If the sum allowed to General Parker had been payable to him, the Secretary of War must have issued his requisition for its amount; and, surely, before he did so, he would have been authorized to inquire into the validity of the claim, or he cannot be said to have the control of the expenditures of his own department. It can make no difference in this regard, that this money is not to be paid to General Parker, but placed to his credit on the books of the Second Auditor; for the same question would arise on the transfer of the fund as on its payment.

I will state very briefly my opinion on the merits. I do not think that this claim can with propriety be allowed.

It appears to me that General Parker received double rations during the time for which he seeks to obtain an allowance for fuel and quarters, under an order by which those double rations were expressly given as a commutation for this other allowance which he now claims. It seems to me that this was his own contemporary understanding; and that it was the motive which influenced the War Department to make the allowance, is proved by the fact, that it was recalled as soon as the government was in a condition to furnish the fuel and quarters, as a substitute for which these double rations had been allowed.

I do not think General Parker's claim is aided by referring to the allowances which were made to General Swift. It was competent to the Secretary of War of that day to distinguish between these officers, in those allowances which were under the control of the department, and he did so distinguish. Nor does it appear to me that the order of the late Secretary of War can change the state of this claim, by creating a right which did not exist either by law, or under contemporary regulation when the ser vice was rendered. In every event, so far as his order could affect the question, until the proceeding which was directed is consummated, it must be equally under the control of his successor.

The papers are returned.

I am, respectfully, sir, your obedient servant,

To the SECRETARY OF WAR.

JN. MACPHERSON BERRIEN.

THE CHEROKEE LANDS-SETTLERS, &c.

Acts of Congress should be so construed as to render their several provisions operative, and in accordance with the intent of the makers of the law.

Acts in pari materiâ are to be considered as one law; and those of 24th May, 1828, and of the 6th January, 1829, are such statutes for all the purposes of this inquiry.

ATTORNEY GENERAL'S OFFICE,
December 8, 1829.

SIR: I have received your letter of the 5th instant, in which I am requested to revise the opinion of my predecessor, "upon the question raised under the act of the 6th of January, 1829," as disclosed in the printed documents accompanying your communication.

The act of the 6th of January, 1829, refers to an act "to aid the State of Ohio," &c., passed the 24th of May, 1828.
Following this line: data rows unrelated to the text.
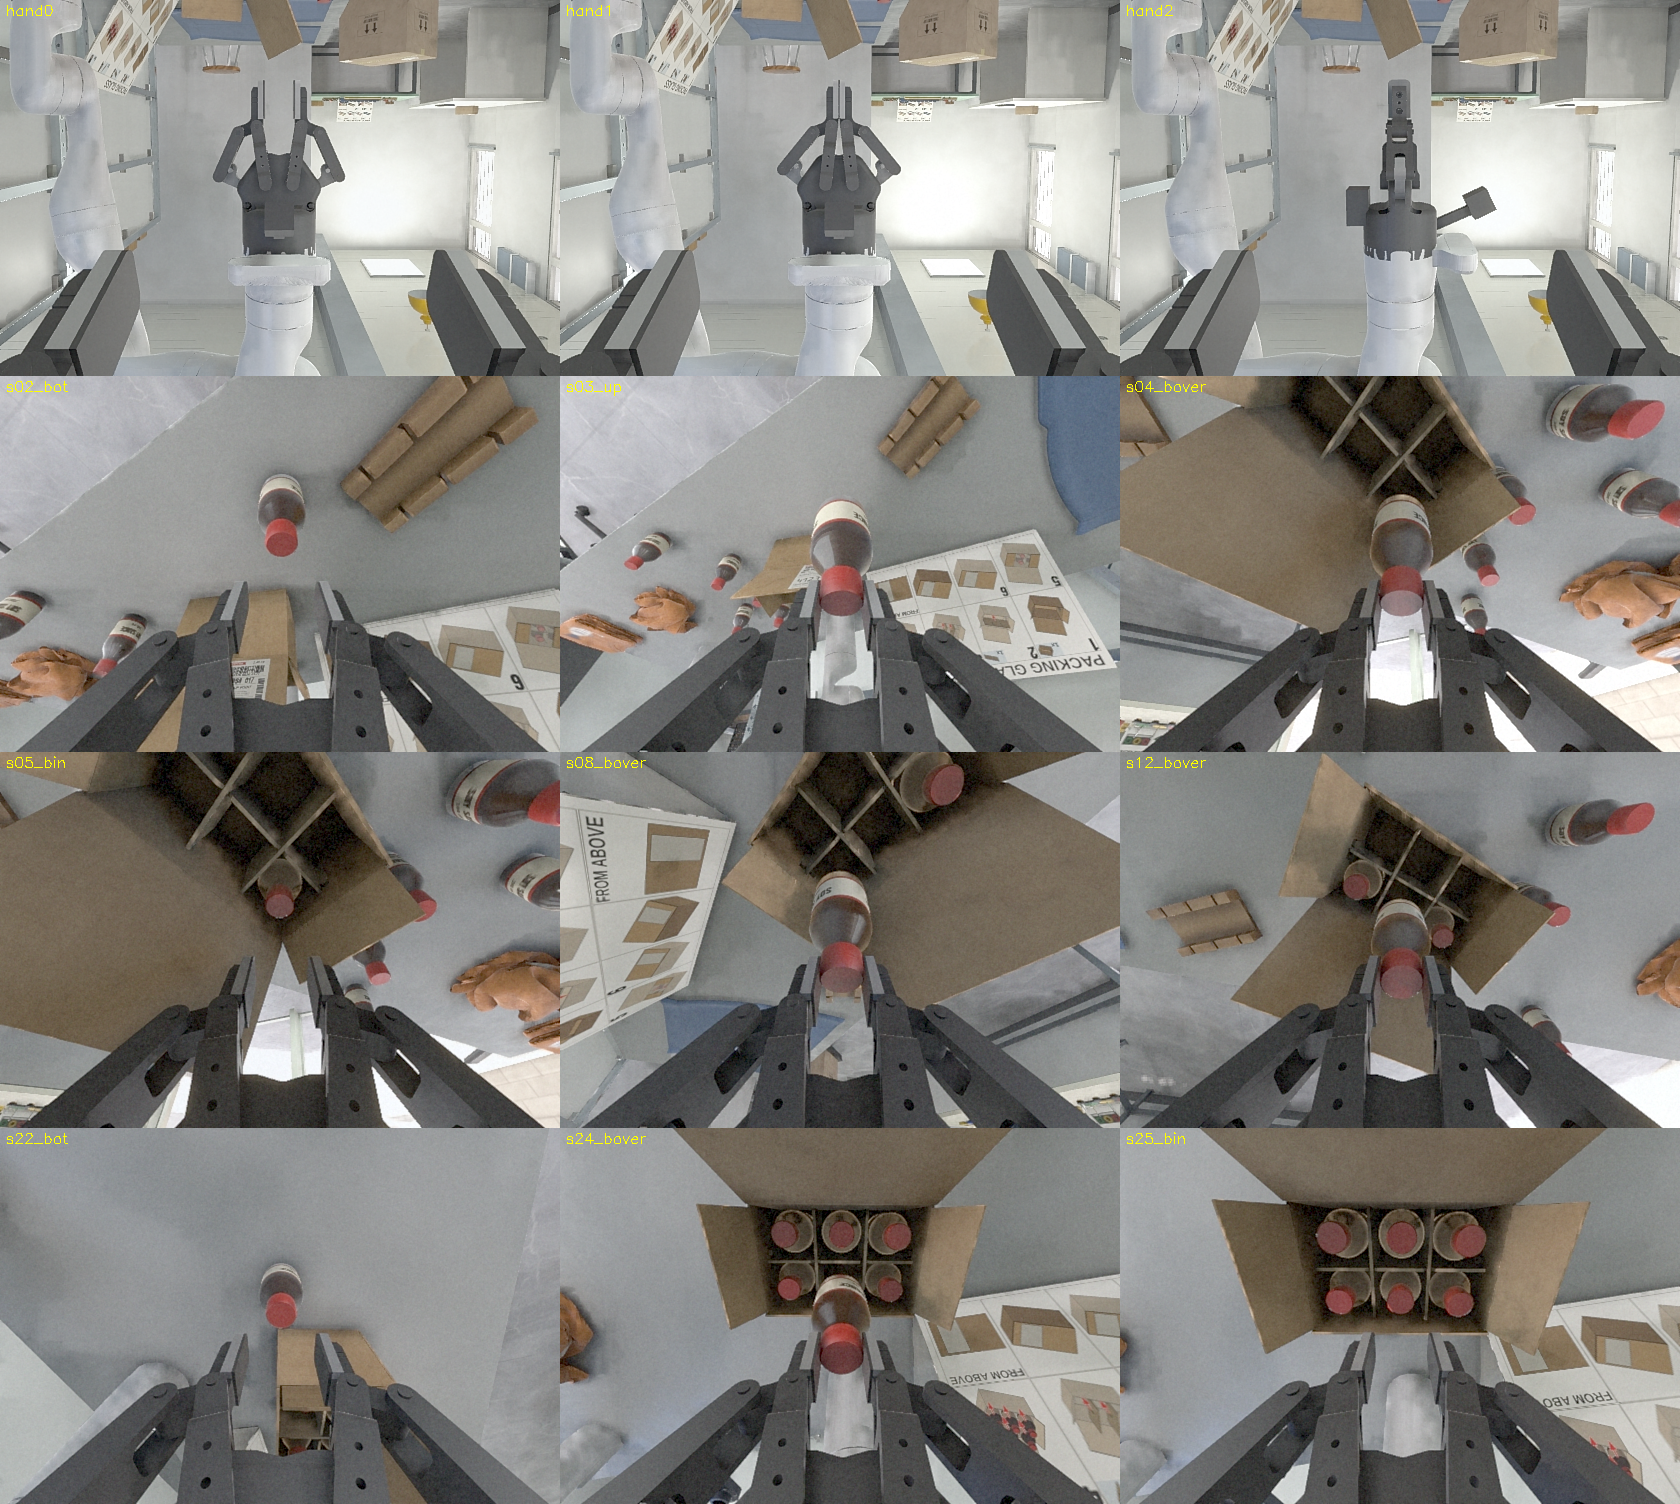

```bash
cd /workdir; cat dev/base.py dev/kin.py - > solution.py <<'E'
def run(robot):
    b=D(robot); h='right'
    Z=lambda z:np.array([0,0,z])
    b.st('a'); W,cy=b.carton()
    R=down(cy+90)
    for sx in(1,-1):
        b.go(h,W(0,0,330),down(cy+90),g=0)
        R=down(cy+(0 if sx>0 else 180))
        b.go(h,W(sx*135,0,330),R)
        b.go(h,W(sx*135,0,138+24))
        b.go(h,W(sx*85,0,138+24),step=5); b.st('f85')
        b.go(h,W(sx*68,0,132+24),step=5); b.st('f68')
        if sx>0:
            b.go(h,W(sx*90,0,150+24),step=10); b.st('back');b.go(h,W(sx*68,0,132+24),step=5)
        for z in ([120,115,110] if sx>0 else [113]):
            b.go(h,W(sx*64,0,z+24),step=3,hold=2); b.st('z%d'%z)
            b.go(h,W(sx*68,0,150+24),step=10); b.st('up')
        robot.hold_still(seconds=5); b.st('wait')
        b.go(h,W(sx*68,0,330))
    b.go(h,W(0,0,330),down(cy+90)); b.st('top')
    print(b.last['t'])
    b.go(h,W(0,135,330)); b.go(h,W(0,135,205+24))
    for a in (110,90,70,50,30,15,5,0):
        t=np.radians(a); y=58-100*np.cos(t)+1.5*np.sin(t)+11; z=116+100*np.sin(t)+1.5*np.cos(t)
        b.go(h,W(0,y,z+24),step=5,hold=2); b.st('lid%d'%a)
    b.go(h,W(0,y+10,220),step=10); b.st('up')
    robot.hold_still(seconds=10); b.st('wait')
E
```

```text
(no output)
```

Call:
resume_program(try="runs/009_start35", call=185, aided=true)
The 8th section of the last mentioned act provides a donation of two quarter sections of land for each head of a family, widow, or single man over the age of twenty one years, actually settled on that part of the Territory of Arkansas which, by the first article of the treaty between the United States and the Cherokee Indians, &c., has ceased to be a part of said Territory. Looking to the western boundary of Arkansas, as it was fixed by the act of the 26th of May, 1824, and as it was defined by the treaty referred to with the Cherokees in 1828, it appears that a parcel of lands, forty miles in width, extending from Red river on the south, to a line on the north formed by the prolongation westward of the southern line of Missouri, and including as well the lands ceded to the Choctaws by the treaty of 1820, as those ceded to the Cherokees by that of 1828, ceased to be a part of the Territory of Arkansas by the first article of the lastmentioned treaty.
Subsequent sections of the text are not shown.